After a stumbling start and encouraging recovery, Maritime has finally, authoritatively, hit its stride. Heresy And The Hotel Choir, the band’s third album, is the sound of a well-oiled machine operating at full capacity. It unfolds at a confident pace, easing in before exploding into a life-affirming second act and achieving the kind of compositional balance befitting a band that’s earned the right to measure its paces.

Maritime’s first offering, 2004’s Glass Floor, suffered under the weight of high expectations. The band was formed by ex-Promise Ring members Dan Didier and Davey von Bohlen with ex-Dismemberment Plan bassist Eric Axelson; their collective pedigree seemed a recipe for instant success. But Floor was not what had been anticipated, and was subsequently Pitchforked to death before the boys ever knew what hit them. Axelson left, but the remaining members hung together, hitting back ferociously with We, The Vehicles, one of 2006’s most heralded rock records. Didier and von Bohlen recruited occasional contributors Dan Hinz and Justin Klug to hit the road behind it and, after a year of touring, decided to take the lineup into the studio to collectively write and record Heresy—the first Maritime album to benefit from a cohesive, road-tested unit.

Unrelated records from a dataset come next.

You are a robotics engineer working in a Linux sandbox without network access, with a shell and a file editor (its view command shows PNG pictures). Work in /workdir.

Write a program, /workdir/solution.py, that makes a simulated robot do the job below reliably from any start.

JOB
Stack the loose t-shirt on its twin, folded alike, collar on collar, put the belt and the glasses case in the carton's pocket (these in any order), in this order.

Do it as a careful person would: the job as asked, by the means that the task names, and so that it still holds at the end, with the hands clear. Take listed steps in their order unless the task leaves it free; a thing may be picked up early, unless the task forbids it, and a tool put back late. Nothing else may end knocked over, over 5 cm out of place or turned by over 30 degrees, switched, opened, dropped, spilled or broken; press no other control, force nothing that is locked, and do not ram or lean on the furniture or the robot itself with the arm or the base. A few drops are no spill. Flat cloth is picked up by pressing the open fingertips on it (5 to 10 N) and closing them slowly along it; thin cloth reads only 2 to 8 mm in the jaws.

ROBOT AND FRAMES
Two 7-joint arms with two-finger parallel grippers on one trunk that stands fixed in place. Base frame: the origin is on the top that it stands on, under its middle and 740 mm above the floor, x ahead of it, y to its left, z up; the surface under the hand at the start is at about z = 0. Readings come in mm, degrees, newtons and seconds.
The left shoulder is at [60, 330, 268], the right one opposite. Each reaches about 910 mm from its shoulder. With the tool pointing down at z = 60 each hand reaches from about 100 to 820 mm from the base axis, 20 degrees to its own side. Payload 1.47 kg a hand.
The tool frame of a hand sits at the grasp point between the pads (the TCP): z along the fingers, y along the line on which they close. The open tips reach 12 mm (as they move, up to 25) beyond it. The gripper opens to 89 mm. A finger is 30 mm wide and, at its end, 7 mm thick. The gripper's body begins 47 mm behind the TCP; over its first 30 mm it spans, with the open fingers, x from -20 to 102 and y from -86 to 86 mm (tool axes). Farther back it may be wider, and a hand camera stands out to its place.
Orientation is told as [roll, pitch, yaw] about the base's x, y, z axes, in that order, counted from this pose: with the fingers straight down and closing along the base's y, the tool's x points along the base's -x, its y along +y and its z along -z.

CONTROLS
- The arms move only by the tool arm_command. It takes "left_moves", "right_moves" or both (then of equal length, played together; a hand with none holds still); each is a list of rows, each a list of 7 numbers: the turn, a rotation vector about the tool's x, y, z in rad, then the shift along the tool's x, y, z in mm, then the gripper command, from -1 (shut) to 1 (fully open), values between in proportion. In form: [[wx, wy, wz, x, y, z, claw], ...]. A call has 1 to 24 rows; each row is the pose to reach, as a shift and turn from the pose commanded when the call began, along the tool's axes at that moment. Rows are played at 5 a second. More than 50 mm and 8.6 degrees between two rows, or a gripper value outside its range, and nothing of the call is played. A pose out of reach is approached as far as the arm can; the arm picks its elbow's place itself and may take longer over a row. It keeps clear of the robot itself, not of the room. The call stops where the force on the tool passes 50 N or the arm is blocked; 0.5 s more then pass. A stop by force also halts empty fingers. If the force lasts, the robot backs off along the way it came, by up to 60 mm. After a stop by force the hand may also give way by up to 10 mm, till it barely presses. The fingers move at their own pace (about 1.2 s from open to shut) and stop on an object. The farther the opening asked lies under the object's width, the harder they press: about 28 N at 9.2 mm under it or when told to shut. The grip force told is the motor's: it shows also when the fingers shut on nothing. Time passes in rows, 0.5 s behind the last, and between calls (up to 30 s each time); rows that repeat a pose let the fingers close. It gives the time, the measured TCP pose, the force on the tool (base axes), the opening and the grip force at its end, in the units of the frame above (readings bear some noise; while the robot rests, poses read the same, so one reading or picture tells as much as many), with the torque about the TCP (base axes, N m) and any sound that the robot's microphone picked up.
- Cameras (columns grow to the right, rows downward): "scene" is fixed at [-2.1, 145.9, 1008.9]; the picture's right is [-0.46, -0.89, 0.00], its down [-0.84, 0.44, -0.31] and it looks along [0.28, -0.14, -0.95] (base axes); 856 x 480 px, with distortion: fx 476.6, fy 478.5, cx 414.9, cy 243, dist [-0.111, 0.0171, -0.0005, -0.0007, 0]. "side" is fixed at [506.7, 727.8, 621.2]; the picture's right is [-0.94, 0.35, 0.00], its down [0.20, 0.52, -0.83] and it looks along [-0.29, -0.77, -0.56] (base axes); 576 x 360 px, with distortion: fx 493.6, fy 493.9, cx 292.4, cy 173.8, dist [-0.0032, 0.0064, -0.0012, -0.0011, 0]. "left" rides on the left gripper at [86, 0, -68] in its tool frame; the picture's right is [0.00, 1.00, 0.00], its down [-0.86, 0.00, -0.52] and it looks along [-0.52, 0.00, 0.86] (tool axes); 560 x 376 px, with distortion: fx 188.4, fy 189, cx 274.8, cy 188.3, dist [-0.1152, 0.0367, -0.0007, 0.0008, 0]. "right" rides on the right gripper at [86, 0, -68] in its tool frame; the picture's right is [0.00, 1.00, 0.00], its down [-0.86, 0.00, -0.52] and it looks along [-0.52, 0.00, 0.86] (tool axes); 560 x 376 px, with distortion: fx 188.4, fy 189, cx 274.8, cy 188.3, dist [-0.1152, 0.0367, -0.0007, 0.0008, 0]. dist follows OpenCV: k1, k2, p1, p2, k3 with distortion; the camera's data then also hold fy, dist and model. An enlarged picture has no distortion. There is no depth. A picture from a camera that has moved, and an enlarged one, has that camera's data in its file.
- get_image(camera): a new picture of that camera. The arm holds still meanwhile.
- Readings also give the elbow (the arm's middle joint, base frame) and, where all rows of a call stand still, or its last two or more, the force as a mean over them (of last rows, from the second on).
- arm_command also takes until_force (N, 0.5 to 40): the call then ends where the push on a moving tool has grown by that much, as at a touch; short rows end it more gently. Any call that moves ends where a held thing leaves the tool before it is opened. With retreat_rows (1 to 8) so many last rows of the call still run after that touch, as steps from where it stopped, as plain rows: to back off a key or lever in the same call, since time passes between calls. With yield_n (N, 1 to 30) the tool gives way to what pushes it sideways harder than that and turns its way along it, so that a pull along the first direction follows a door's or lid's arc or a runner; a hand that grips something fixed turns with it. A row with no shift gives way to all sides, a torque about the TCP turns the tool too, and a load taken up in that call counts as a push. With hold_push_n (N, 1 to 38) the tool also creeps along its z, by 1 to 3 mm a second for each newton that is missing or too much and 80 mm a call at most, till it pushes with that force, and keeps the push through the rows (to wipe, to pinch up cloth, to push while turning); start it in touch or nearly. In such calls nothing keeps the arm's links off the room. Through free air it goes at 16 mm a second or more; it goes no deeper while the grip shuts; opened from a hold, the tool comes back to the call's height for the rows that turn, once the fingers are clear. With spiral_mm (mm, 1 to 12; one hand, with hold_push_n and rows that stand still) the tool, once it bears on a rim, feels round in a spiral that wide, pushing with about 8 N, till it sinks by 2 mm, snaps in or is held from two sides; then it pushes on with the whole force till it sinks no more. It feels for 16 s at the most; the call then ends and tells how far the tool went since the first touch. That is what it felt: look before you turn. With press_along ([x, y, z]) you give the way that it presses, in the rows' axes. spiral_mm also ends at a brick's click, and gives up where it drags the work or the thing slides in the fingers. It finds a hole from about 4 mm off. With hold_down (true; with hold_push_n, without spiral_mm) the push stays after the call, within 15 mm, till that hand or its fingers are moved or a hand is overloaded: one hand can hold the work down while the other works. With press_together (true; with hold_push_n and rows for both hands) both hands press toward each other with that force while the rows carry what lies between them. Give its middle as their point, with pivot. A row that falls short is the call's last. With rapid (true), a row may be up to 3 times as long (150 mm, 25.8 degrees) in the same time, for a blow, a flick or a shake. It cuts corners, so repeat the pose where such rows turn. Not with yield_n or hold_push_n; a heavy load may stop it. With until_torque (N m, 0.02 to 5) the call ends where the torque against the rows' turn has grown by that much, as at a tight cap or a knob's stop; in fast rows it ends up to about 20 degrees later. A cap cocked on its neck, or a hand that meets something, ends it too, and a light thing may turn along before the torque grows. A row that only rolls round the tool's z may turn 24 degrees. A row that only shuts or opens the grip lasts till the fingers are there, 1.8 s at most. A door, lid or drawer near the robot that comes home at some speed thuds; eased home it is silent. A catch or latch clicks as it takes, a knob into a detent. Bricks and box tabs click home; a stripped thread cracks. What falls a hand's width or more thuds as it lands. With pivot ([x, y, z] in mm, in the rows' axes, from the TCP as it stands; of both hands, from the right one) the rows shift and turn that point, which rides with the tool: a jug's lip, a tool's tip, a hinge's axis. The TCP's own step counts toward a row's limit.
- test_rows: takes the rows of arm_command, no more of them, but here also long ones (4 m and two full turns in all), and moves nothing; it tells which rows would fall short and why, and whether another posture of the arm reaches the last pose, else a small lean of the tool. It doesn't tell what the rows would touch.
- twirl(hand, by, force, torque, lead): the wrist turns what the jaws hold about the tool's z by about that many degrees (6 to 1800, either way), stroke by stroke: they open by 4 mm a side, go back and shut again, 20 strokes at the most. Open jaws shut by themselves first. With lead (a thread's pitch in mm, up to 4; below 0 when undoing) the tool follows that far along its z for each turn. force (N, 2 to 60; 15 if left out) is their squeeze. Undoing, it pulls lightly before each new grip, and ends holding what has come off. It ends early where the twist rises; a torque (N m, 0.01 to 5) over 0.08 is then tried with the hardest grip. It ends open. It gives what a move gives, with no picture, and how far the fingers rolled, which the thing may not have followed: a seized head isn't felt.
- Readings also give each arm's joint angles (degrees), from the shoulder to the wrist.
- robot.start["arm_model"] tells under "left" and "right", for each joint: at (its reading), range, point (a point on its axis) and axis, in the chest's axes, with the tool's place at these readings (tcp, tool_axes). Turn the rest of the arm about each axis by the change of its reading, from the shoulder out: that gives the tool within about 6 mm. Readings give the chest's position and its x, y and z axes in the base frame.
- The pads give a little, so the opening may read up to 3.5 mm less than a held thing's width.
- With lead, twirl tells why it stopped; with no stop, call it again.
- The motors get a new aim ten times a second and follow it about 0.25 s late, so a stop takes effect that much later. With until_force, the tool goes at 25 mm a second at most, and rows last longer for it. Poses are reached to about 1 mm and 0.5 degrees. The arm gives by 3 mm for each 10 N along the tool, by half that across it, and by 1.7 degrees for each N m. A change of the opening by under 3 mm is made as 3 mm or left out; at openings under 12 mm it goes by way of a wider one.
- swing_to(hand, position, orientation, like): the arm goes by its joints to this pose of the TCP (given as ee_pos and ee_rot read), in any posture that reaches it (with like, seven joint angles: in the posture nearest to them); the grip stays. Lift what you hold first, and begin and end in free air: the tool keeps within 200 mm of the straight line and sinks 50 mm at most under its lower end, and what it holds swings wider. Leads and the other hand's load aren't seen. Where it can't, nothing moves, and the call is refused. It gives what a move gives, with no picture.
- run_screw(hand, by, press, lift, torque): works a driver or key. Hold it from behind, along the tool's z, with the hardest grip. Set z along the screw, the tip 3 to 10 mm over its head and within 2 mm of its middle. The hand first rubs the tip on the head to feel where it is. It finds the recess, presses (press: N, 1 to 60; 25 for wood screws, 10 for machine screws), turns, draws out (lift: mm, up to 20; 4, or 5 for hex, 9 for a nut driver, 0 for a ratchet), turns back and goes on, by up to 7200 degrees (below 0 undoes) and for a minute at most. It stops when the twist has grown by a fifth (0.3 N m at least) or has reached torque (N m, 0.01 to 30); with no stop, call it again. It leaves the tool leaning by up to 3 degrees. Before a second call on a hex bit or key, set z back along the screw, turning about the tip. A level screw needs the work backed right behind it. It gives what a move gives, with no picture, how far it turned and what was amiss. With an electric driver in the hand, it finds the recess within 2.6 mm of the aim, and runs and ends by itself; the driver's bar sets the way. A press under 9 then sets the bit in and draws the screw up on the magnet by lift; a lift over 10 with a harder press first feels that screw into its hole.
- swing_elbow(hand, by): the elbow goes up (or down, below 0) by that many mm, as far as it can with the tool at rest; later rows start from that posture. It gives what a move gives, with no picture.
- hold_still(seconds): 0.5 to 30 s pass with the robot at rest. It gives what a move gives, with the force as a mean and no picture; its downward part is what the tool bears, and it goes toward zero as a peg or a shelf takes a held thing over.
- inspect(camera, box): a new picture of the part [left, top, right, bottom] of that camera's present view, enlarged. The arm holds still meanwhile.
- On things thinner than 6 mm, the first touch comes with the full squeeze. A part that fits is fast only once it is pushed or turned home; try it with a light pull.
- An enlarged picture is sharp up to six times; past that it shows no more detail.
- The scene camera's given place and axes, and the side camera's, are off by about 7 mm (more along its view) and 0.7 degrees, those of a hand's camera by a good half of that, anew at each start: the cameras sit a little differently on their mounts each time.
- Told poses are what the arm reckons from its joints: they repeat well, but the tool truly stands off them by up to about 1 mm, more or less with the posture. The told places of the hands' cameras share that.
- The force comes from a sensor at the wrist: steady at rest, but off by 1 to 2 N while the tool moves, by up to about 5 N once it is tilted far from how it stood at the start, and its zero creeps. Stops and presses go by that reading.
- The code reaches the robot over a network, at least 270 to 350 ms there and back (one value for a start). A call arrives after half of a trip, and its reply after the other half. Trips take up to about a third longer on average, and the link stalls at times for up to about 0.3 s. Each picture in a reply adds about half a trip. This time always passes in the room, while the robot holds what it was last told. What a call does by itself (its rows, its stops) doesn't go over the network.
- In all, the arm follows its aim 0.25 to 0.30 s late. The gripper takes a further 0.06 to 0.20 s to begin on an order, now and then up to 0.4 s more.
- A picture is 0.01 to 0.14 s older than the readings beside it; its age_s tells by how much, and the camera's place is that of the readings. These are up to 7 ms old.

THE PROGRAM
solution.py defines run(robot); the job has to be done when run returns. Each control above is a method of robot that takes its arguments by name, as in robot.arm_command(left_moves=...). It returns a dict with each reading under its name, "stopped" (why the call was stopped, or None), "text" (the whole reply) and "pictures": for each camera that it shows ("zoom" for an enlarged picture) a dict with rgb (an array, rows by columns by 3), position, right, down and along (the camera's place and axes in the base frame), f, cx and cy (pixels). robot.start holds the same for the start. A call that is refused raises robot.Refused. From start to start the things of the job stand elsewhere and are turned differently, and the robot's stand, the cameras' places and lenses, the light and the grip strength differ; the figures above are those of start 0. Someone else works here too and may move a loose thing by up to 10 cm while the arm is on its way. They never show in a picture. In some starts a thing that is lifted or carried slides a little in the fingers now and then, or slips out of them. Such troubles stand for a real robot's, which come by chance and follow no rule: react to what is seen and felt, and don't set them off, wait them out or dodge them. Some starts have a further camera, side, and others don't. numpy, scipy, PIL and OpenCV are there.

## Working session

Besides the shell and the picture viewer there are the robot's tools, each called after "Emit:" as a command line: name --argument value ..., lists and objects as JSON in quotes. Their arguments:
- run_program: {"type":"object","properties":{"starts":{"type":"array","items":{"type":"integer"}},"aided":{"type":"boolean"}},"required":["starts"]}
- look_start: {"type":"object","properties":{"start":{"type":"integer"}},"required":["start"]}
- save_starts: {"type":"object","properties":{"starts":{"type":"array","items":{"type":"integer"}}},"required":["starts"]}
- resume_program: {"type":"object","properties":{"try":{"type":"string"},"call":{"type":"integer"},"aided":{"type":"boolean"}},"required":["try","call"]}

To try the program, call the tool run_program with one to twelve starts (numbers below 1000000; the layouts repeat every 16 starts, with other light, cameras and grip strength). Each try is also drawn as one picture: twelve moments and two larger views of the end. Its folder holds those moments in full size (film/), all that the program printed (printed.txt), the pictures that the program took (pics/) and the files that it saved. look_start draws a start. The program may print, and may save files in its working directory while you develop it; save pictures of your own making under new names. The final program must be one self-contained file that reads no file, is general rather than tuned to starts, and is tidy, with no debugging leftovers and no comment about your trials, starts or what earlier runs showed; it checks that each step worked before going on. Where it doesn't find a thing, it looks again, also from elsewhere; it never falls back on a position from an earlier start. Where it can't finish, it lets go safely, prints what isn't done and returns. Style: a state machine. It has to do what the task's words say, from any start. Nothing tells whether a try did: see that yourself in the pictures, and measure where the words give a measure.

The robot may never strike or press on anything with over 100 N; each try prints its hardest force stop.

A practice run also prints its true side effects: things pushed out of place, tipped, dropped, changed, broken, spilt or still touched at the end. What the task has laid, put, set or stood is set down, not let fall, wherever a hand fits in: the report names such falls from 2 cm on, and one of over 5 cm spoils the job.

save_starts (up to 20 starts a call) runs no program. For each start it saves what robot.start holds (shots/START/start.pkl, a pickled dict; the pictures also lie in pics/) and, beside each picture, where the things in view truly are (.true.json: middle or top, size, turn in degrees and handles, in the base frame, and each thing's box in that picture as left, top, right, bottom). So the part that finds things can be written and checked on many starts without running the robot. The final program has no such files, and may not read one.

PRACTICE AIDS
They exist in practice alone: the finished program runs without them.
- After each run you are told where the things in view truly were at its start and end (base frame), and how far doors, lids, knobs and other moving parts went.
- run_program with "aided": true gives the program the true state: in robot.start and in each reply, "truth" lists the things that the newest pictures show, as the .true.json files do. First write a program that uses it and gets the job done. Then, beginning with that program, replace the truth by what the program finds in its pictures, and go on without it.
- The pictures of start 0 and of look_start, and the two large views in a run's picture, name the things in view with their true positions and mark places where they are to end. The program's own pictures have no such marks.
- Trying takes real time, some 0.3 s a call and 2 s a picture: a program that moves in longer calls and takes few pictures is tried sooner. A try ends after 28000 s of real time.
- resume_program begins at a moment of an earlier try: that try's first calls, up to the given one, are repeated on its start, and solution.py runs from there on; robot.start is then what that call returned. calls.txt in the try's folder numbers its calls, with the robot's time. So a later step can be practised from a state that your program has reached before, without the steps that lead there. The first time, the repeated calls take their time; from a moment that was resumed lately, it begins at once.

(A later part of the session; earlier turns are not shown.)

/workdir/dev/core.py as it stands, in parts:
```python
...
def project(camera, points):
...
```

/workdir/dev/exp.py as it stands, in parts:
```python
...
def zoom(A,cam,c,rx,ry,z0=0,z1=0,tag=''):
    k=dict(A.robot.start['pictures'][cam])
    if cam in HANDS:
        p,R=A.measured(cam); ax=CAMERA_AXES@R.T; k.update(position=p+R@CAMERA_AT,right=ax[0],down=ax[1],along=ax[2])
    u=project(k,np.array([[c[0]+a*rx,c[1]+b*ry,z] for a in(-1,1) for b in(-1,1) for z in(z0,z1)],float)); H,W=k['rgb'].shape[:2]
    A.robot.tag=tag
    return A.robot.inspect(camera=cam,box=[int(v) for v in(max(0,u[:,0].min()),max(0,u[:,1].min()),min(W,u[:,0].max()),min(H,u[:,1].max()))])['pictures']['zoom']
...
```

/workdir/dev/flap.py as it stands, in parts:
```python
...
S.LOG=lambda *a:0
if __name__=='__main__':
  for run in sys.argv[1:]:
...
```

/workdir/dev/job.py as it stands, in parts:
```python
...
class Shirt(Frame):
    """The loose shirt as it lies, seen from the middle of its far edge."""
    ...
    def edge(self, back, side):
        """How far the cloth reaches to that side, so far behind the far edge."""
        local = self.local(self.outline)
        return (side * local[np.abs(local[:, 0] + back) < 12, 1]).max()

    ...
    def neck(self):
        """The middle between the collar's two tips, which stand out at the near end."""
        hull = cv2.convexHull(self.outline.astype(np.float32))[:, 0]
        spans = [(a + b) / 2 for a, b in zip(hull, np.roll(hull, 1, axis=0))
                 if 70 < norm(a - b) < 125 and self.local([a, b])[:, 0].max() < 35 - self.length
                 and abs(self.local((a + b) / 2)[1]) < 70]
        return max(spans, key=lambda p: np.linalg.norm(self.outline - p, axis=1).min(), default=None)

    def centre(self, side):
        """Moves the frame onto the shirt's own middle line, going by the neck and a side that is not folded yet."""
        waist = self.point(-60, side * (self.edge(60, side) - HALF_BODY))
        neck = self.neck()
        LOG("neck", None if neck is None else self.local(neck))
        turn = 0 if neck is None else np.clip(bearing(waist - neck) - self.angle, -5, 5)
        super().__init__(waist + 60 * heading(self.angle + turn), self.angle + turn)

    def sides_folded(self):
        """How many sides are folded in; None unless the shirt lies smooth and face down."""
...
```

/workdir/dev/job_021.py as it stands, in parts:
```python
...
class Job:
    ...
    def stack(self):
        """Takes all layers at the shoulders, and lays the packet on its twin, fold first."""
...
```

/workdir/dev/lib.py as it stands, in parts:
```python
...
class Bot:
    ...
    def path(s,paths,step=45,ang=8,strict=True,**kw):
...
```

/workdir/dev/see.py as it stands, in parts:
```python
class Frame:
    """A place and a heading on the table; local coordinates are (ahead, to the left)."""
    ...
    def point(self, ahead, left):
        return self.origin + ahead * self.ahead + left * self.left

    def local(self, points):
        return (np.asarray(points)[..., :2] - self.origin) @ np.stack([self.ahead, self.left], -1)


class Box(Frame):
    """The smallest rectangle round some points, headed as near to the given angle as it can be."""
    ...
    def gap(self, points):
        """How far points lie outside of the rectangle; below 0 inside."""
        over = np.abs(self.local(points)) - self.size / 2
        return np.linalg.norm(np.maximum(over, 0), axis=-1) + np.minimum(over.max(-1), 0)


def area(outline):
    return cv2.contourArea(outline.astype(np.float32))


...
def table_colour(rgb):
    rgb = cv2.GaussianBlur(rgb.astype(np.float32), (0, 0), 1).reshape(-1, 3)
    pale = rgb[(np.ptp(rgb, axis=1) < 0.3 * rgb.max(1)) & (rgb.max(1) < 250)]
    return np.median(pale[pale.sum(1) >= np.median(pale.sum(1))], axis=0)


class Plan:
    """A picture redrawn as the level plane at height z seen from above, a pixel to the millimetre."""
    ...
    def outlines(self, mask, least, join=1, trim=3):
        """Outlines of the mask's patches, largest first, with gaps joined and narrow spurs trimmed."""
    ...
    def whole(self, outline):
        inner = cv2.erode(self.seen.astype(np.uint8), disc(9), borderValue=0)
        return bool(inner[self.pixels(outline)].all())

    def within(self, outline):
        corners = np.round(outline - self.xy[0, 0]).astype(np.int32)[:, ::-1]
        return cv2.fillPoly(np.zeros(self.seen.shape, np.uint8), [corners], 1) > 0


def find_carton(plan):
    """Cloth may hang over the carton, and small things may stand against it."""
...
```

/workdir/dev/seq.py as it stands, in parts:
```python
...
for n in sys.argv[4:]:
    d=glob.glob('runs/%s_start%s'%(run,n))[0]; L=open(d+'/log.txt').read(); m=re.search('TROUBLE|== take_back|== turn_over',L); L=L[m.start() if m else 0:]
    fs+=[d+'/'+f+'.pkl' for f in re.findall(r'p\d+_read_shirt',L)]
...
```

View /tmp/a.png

The results are powerful. Album centerpiece “Pearl”—a near-perfect nugget of disaffected pop, with chorused guitar arpeggios that recall the best work of Johnny Marr—is a fitting counterpoint to von Bohlen’s disillusioned rasping. “First Night On Earth” is the kind of ballad that should make the general public quickly forget about all the Maroon 5 tomfoolery currently clogging the airwaves. And the album’s last track, “Love Has Given Up,” is among the best—likely to be the most hop-skippity-jump take on the end of a relationship to come out of your speakers this year.

There is something uniquely “roomy” (as in, four musicians playing in a small space together, making eye contact) about the arrangements here. Heresy is delightfully bereft of studio excess; each member seems to always play exactly what the song requires, no more and no less. Von Bohlen has established an inner vernacular for the band, mentioning the effects of “too much of yesterday’s coffee,” and some mysterious business about “onionskins,” with a kind of subconscious recurrence that lends the album a well-defined sense of time and place. For Maritime, it is now and everything after.